What is Microsoft doing about this issue?
- Microsoft has delivered a patch that eliminates the vulnerability.
- Microsoft has provided a security bulletin and this FAQ to provide customers with a detailed understanding of the vulnerability and the procedure to eliminate it.
- Microsoft has sent copies of the security bulletin to all subscribers to the Microsoft Product Security Notification Service, a free e-mail service that customers can use to stay up to date with Microsoft security bulletins.
- Microsoft has issued a Knowledge Base article explaining the vulnerability and procedure in more detail.
Where can I learn more about best practices for security?
The Microsoft TechNet Security web site is the best to place to get information about Microsoft security.
How do I get technical support on this issue?
Microsoft Product Support Servicescan provide assistance with this or any other product support issue.
Download locations for this patch
Exchange Server 5.0:
Exchange Server 5.5:
Note: The patch for Exchange 5.0 can be applied on systems running Exchange Server 5.0 Service Pack 2. The patch for Exchange 5.5 can be applied on systems running Exchange Server 5.5 Service Pack 3. It is included in Exchange Server 5.5 Service Pack 4.
Additional information about this patch
Installation platforms: Please see the following references for more information related to this issue.
- For Exchange Server 5.5, Microsoft Knowledge Base (KB) article Q275714, http://support.microsoft.com/default.aspx?scid=kb;en-us;275714&sd=tech
- For Exchange Server 5.0, Microsoft Knowledge Base (KB) article 834130, http://support.microsoft.com/default.aspx?scid=kb;en-us;834130&sd=tech
Microsoft thanks Art Savelev for reporting this issue to us and working with us to protect customers.
Support: This is a fully supported patch.
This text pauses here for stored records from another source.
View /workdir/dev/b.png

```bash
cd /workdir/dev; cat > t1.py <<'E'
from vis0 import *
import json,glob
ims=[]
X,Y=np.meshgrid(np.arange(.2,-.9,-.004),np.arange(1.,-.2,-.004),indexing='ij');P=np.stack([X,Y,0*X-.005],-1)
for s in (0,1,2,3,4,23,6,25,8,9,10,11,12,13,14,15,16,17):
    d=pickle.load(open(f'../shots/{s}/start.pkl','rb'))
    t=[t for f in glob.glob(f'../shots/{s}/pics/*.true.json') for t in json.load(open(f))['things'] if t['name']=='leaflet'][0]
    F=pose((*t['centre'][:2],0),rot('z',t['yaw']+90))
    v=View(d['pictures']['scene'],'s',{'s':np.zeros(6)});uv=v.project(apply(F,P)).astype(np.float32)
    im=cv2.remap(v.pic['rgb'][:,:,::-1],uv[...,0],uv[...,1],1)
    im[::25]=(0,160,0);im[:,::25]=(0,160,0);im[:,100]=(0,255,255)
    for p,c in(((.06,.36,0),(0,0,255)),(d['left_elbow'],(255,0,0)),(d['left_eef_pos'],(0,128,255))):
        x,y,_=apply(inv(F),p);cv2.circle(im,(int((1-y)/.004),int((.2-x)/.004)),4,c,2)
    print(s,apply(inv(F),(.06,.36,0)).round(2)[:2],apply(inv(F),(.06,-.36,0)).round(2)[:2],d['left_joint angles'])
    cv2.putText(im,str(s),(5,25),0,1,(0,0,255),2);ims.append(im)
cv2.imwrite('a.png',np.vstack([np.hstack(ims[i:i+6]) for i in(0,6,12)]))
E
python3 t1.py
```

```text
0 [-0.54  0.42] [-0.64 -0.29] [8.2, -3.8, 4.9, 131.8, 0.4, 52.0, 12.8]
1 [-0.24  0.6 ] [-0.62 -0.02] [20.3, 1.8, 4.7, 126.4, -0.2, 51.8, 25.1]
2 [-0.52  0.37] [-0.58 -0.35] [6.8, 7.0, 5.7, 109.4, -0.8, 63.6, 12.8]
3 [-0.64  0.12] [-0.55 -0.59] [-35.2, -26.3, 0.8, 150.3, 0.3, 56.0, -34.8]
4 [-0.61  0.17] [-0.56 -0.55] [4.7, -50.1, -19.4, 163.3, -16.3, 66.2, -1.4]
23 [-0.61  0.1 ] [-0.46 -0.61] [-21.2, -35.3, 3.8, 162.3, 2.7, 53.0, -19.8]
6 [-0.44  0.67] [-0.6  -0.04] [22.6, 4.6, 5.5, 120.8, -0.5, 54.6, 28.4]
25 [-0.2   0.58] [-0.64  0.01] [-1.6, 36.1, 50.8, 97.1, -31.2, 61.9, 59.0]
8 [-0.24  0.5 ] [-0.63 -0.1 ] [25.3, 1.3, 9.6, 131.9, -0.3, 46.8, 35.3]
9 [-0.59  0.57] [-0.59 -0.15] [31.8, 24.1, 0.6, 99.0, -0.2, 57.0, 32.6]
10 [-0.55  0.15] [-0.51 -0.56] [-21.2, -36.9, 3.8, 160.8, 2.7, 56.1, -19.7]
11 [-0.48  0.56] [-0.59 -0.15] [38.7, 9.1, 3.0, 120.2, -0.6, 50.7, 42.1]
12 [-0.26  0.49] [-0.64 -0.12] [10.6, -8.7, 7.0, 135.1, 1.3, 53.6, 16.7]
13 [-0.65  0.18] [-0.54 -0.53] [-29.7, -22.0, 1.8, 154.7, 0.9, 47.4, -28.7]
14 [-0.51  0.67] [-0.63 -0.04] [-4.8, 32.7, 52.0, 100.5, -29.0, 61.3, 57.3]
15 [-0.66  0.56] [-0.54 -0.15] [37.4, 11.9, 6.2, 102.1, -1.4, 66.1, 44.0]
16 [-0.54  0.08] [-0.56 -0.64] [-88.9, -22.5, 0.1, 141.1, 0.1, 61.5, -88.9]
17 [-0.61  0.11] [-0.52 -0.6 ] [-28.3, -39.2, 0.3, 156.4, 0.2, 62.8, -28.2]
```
Information on contacting Microsoft Product Support Services is available at http://support.microsoft.com/contactussupport/?ws=support.
Security Resources: The Microsoft TechNet Security Web Site provides additional information about security in Microsoft products.
The information provided in the Microsoft Knowledge Base is provided "as is" without warranty of any kind. Microsoft disclaims all warranties, either express or implied, including the warranties of merchantability and fitness for a particular purpose. In no event shall Microsoft Corporation or its suppliers be liable for any damages whatsoever including direct, indirect, incidental, consequential, loss of business profits or special damages, even if Microsoft Corporation or its suppliers have been advised of the possibility of such damages. Some states do not allow the exclusion or limitation of liability for consequential or incidental damages so the foregoing limitation may not apply.
- October 31, 2000: Bulletin Created.
- V2.0 April 13, 2004: Bulletin updated to advise of the availability of an update for Exchange Server 5.0.